Guest blog by Naomi Gilchrist.
I was officially diagnosed with M.E. (Myalgic Encephalopathy) in 2017 but I’d been ill for a while. Then earlier this year I was diagnosed with PoTS (Postural orthostatic Tachycardia Syndrome).
Basically, my heart struggles to pump blood around my body so it all sinks to the bottom reducing the amount of blood going to my brain.
This leaves me feeling dizzy, light-headed and prone to passing out. PoTS is diagnosed when a person’s heart rate increases by a minim of 30 beats per minute when they stand up.
Presently, it is not known what causes PoTS or the correlation between M.E. and PoTS. I also have other problems which interlink between my M.E. and dysautonomia.
Dysautonomia is an umbrella term and PoTS and orthostatic intolerance fall under it (basically my body doesn’t like to be upright for too long).
Another name for dysautonomia is autonomic dysfunction; where my body’s automatic functions such as temperature control, blood pressure, breathing, digestion etc. don’t work as well.
For example, when we had the heat wave back in the summer, it made me very poorly, as my body couldn’t cool down. This resulted in my heart going into overdrive and then causing a flare in my M.E.
It’s not uncommon for people with M.E. or CFS (Chronic Fatigue Syndrome) to also have problems with autonomic dysfunction.
A lot of my autonomic dysfunction plays into my M.E. symptoms. I find being laid down a lot easier and more comfortable, plus it eases my M.E., as well as my PoTS symptoms.

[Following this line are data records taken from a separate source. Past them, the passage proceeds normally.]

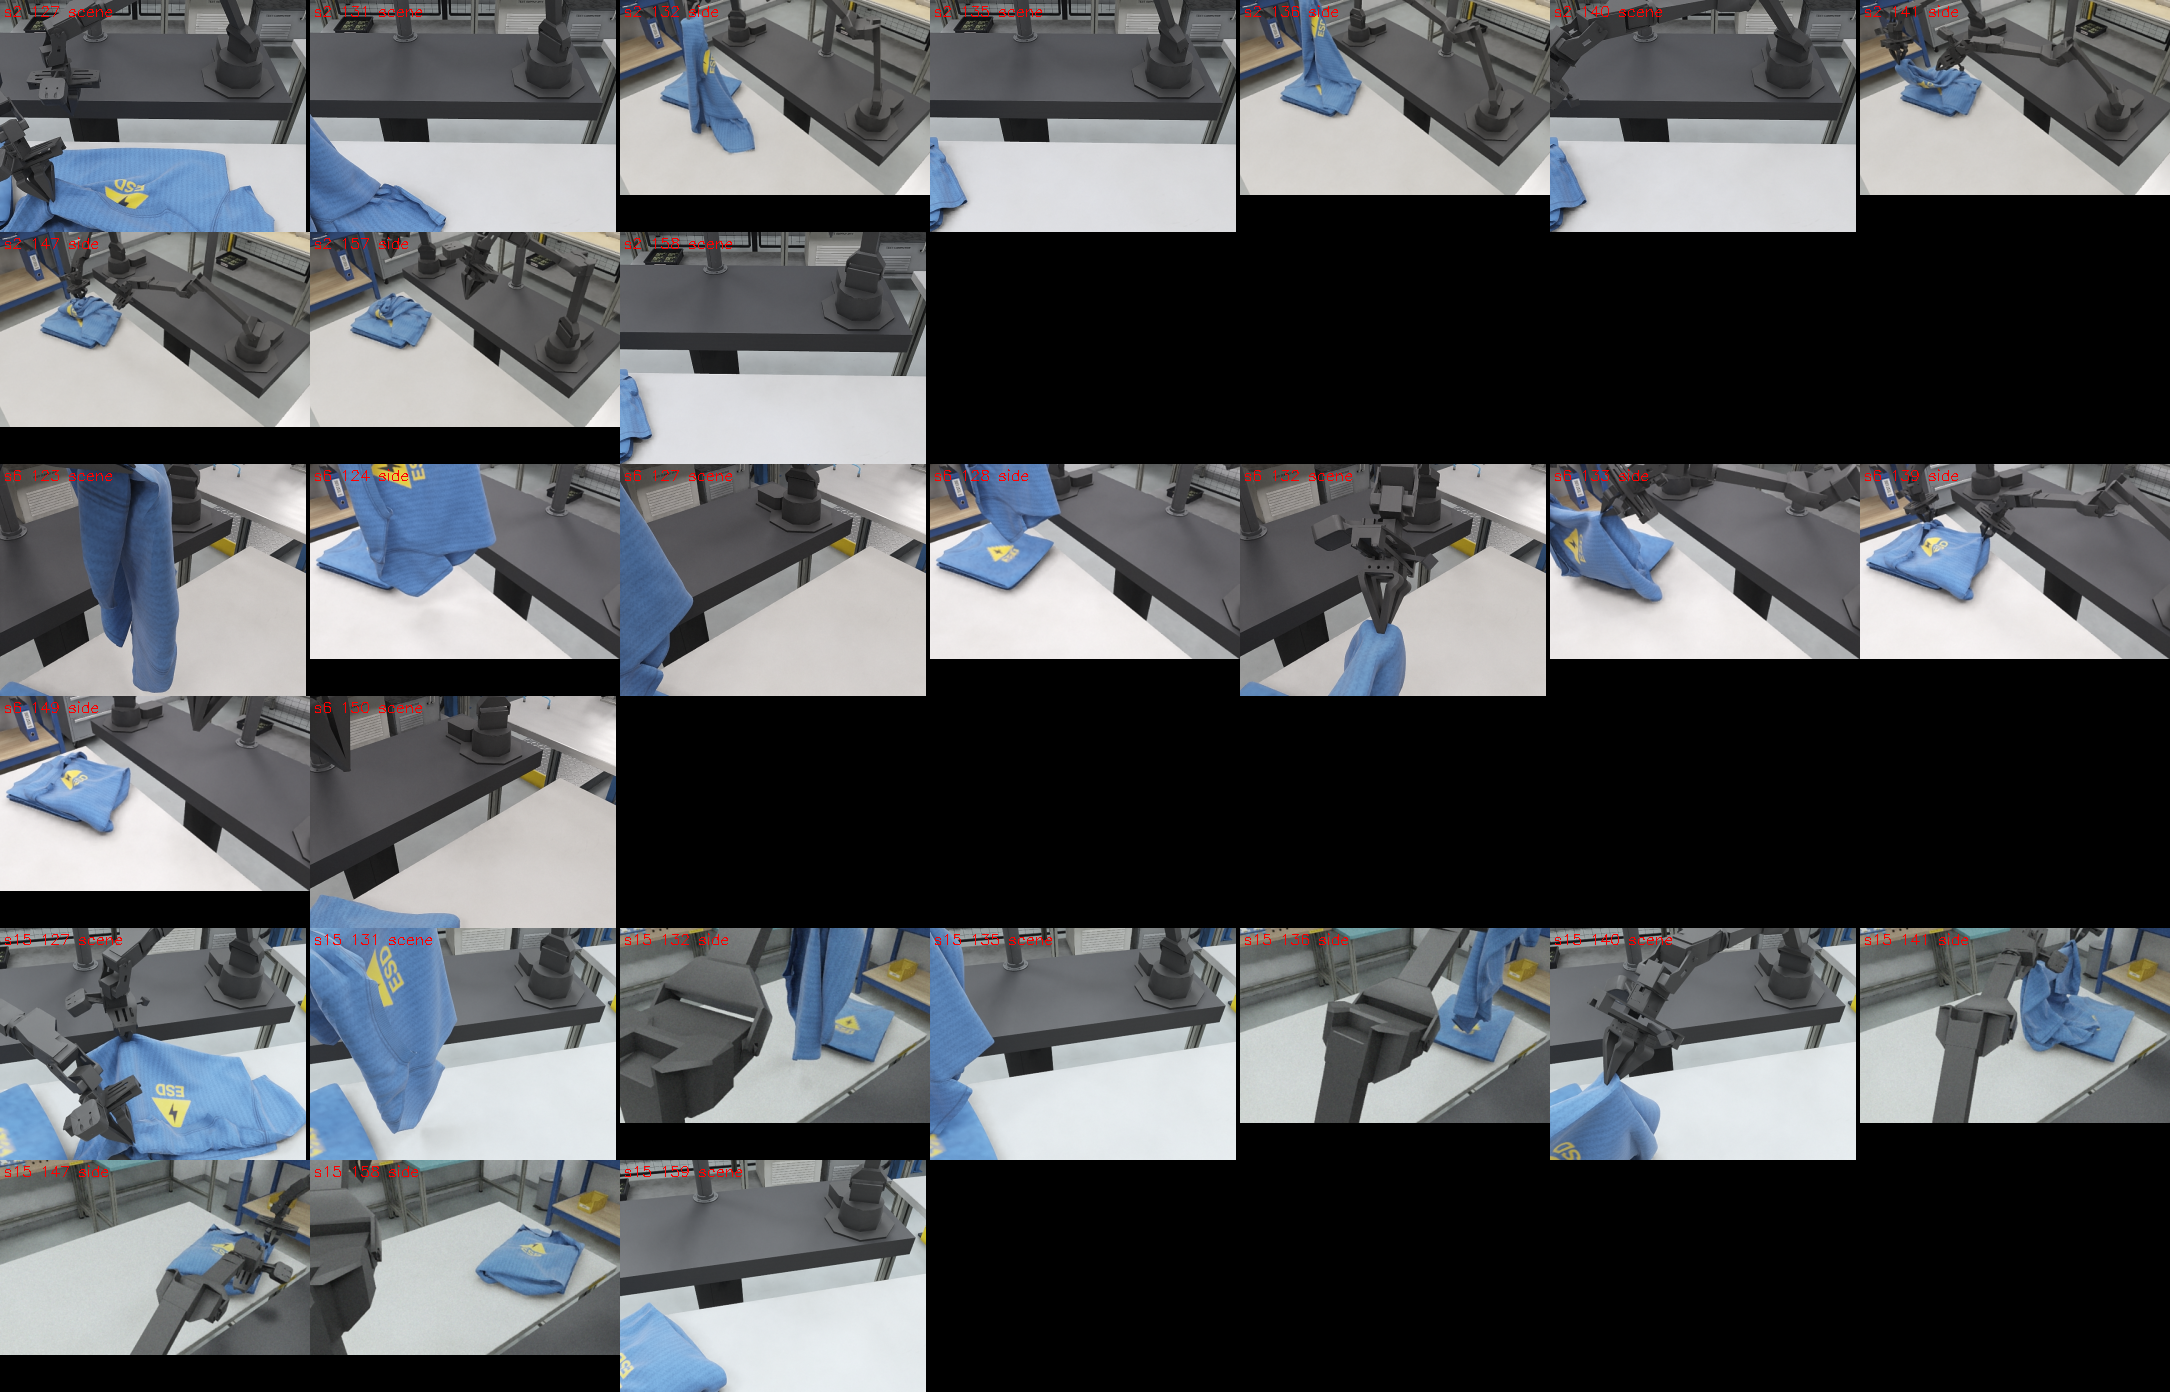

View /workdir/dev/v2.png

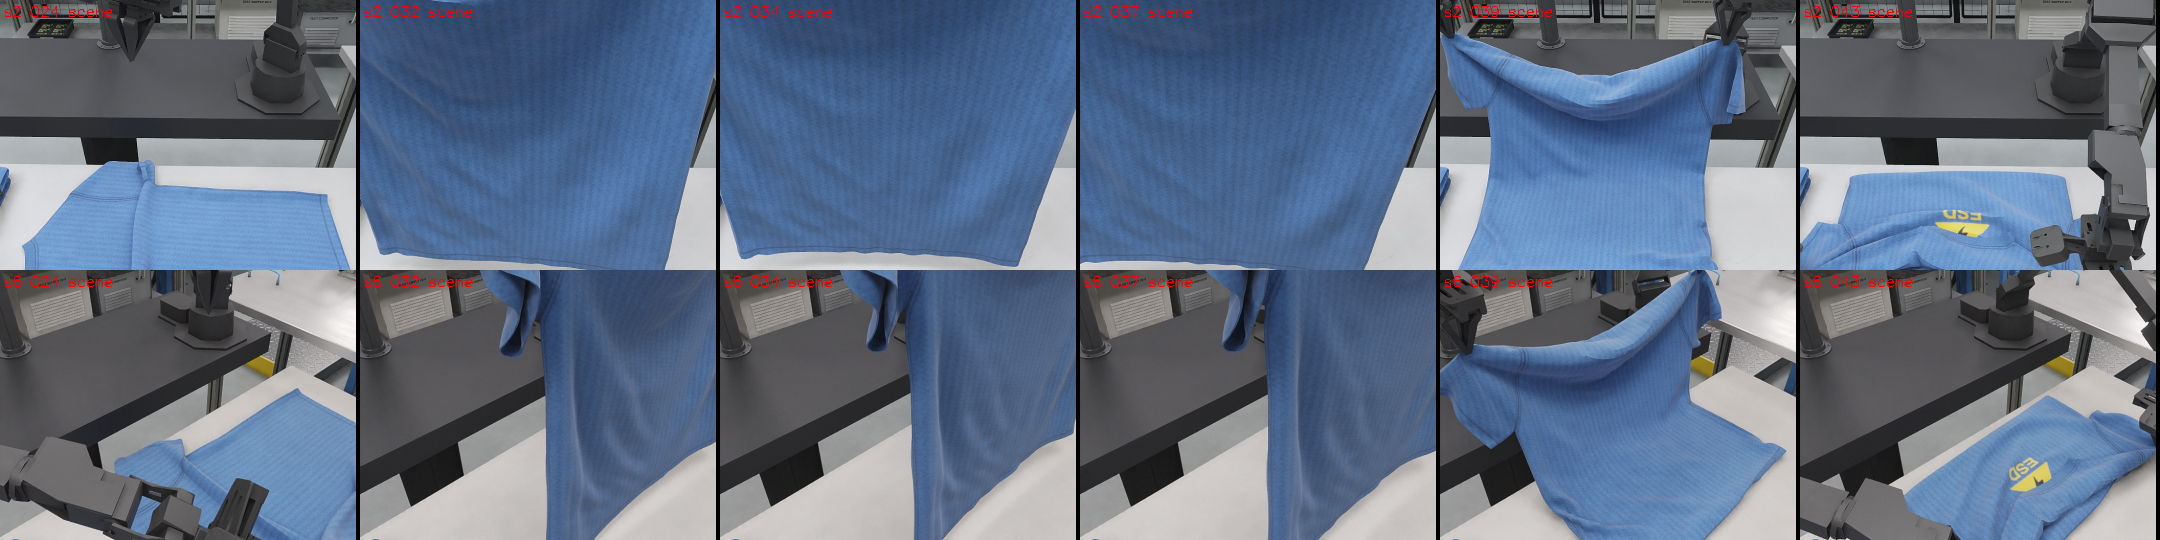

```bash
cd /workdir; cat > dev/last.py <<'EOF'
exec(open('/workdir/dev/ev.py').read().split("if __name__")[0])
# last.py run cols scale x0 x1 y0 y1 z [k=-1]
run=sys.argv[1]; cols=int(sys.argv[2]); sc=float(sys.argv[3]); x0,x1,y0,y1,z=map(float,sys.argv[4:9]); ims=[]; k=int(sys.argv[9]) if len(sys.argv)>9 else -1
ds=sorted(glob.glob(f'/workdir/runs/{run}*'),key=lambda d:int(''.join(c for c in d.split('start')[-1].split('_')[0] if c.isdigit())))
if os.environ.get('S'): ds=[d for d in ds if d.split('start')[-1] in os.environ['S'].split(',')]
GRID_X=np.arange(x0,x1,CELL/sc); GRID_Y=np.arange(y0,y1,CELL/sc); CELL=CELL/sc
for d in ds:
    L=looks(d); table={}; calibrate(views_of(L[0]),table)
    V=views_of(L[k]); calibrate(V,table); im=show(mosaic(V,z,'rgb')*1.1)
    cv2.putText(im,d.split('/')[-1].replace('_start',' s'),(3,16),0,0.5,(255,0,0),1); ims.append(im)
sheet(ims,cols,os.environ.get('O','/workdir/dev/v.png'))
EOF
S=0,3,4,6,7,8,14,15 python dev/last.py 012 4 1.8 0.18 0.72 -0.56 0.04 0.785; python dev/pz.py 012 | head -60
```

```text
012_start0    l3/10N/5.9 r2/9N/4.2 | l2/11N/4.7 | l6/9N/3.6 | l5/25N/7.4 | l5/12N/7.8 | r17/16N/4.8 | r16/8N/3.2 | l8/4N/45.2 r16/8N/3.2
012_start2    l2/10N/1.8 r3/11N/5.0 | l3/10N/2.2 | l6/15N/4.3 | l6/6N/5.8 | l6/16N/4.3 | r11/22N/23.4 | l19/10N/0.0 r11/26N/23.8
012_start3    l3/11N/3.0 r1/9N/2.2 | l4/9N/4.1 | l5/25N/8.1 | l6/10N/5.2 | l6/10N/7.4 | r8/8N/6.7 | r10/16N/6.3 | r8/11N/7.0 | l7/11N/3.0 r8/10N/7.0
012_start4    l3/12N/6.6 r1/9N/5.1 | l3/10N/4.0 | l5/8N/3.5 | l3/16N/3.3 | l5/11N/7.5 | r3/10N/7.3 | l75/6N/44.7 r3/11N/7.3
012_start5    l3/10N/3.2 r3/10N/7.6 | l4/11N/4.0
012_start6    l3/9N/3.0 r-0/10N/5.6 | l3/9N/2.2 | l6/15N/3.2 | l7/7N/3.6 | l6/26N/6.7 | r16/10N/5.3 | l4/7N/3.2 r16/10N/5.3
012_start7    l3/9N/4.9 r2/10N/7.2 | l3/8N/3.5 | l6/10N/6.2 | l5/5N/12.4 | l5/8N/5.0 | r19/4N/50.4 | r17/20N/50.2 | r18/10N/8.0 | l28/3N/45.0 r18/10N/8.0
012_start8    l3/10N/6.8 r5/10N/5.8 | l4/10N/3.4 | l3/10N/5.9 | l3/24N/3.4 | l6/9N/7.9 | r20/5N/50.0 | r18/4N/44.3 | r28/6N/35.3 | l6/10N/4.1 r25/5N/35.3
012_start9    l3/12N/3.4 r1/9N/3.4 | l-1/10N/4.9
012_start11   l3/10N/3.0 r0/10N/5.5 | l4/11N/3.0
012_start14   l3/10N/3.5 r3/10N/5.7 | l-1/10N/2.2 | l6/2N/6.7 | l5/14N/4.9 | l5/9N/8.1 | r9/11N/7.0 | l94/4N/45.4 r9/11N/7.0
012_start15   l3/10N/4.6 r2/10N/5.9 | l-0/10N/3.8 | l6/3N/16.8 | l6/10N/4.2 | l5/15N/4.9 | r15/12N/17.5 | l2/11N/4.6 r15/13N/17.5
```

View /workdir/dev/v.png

Because my body has to work harder to do basic automatic functions, it exacerbates my M.E. I get tired a lot more easily and my headaches and migraines are worse, and I also have problems with my digestive system.
My life with PoTs
I spend most of my day laid down and this eases symptoms such as tachycardia (fast heart rate), my blood pressure is better, I’m less dizzy and my orthostatic headaches are eased.
I can be stood upright supported for short periods of time, such as the time it takes to make myself a cup of coffee, but that’s about it. Even doing just this leaves me dizzy, breathless and exhausted.
I’ve lost count how many times I’ve passed out. I have to do things a lot slower and everything takes effort; sometimes I feel as though I’ve run a marathon.
For example, to stand up I have to go from laying to sitting up and then let my body adjust; I then pump my legs to get the blood flowing better and then I have to slowly stand. But it’s still a game of risk: will I or won’t I pass out?
My mornings are taken very slowly too. My PoTS is generally better then because I’ve been laid flat all night.
One of the most useful pieces of equipment my occupational therapist has provided me with is a mattress elevator. I struggle to sit myself up so being able to do this electronically has made a massive difference to my life.
In the mornings when I wake up, I spend a while laid there, getting myself awake enough to get out of bed. I then slowly elevate myself up bit by bit until I am sat upright.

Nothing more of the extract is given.